At a time when Jacques Rogge, IOC President, is to retire next year, the IOC thus faces a period of immediate uncertainty with the departure of two foremost leaders. It has been conspicuous that in the controversy surrounding Vazquez Rana over the past four months, there has been no indication of leadership from the USA, the most powerful single national Olympic committee sensing its unpopularity within Olympic circles. USOC is seemingly unwilling to commit itself on the sporting political stage.
Make no mistake, Vazquez Rana has for a quarter of a century been a singularly powerful figure, yet that power ultimately insulated him from reality. As a prominent Caribbean official remarked, enmeshed in the additional controversy of Vazquez Rana clinging to his control of PASO: “Mario failed, approaching his 80th birthday, to recognize that under regulations it’s time to go when you have served your term. He was unwilling to relinquish office graciously.”
ANOC’s executive, which sought to dilute Vazquez Rana’s autocratic reign prior to his age-related expiry of IOC membership in December, has interpreted his resignation as “a blessing in disguise”. Yet without his monolithic authority – in particular dispensing Solidarity funds to the impecunious Caribbean – the three American factions are likely to fall into disarray.
With Vazquez Rana having schooled no obvious successor, in the opinion of former IOC member and international sailing president Paul Henderson of Canada, “The continent could be left in a void. Whether or not we liked Mario’s style, in a tough environment he held the continent together. With a difficult mind-set, he was magnificent.”
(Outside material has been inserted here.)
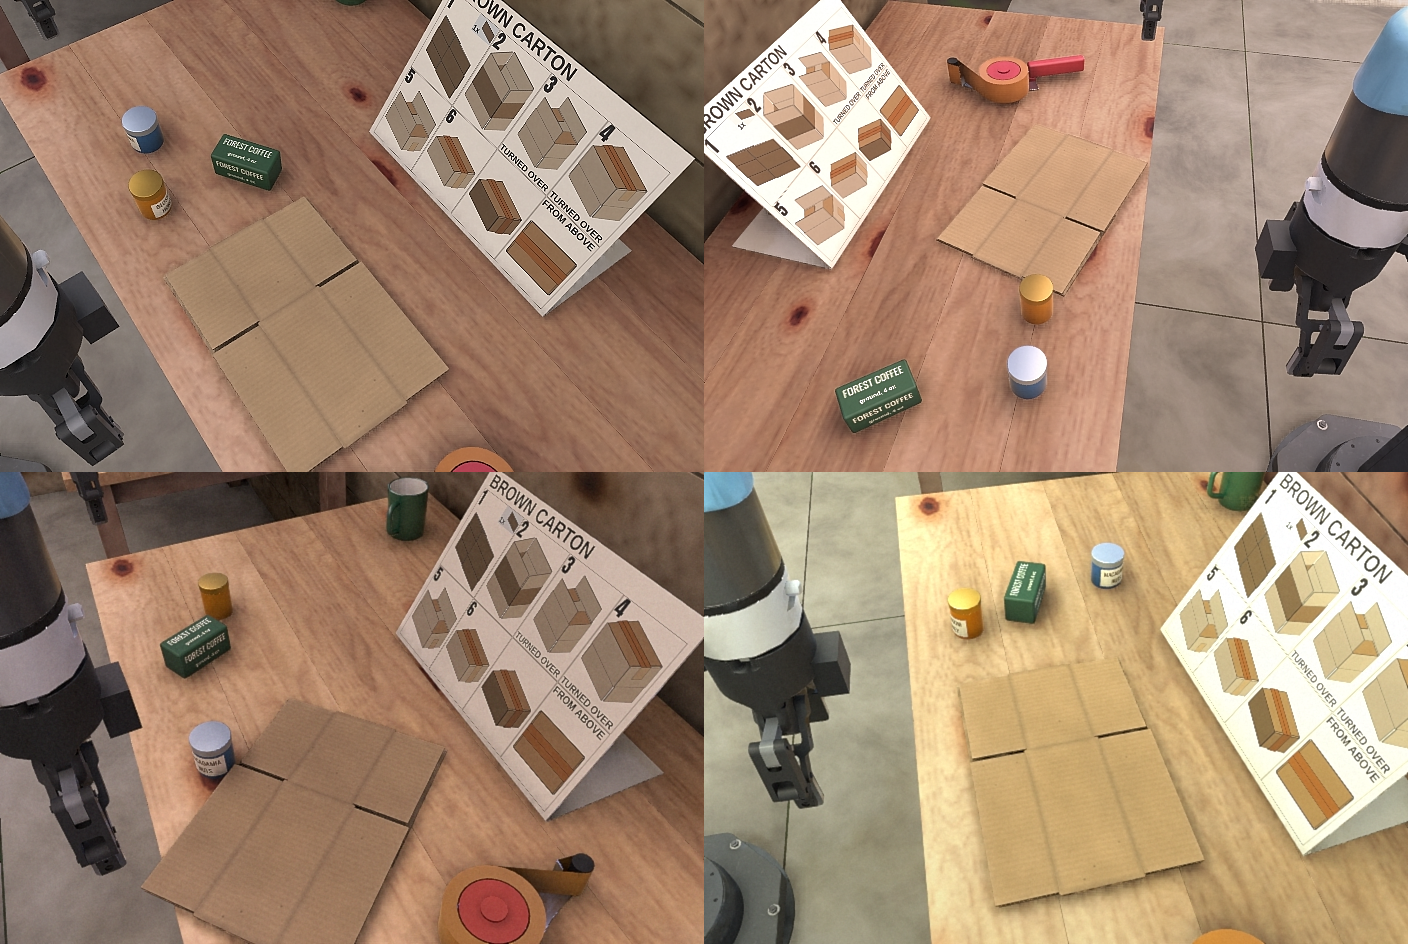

It had been apparent since last year that Vazquez Rana intended to breach the age regulation, attempting to extend his IOC membership on account of having been elected ANOC president until 2014. Like Juan Antonio Samaranch, he made the error of wishing to retain power for too long, notwithstanding the fact that ANOC’s four vice presidents – General Lassana Palenfo (African NOCs), Sheikh Ahmad (OCA), Patrick Hickey (EOC) and Doctor Robin Mitchell (Oceania) – had assured him of honorary life presidency.
Vazquez Rana’s press release with unfettered condemnation of Sheikh Ahmad, his likely successor as ANOC president in 2014 following interim leadership, and of Hickey – expected to be confirmed at May’s meeting in Moscow as replacement representative on IOC’s executive – was extreme, accusing them of “personal ambition, disloyalty, lack of ethics and shady objectives.” Yet without factual evidence, the statement itself bordered on being unethical.
The four vice presidents, together with general secretary Gunilla Lindberg of Sweden – now recognising which way the wind was blowing – have released a statement claiming: “Every recent decision by the ANOC council has been taken by a democratic vote.” 0f the 14 members, there were allegedly three in support of Vazquez Rana, with one abstention, thought to be the USA.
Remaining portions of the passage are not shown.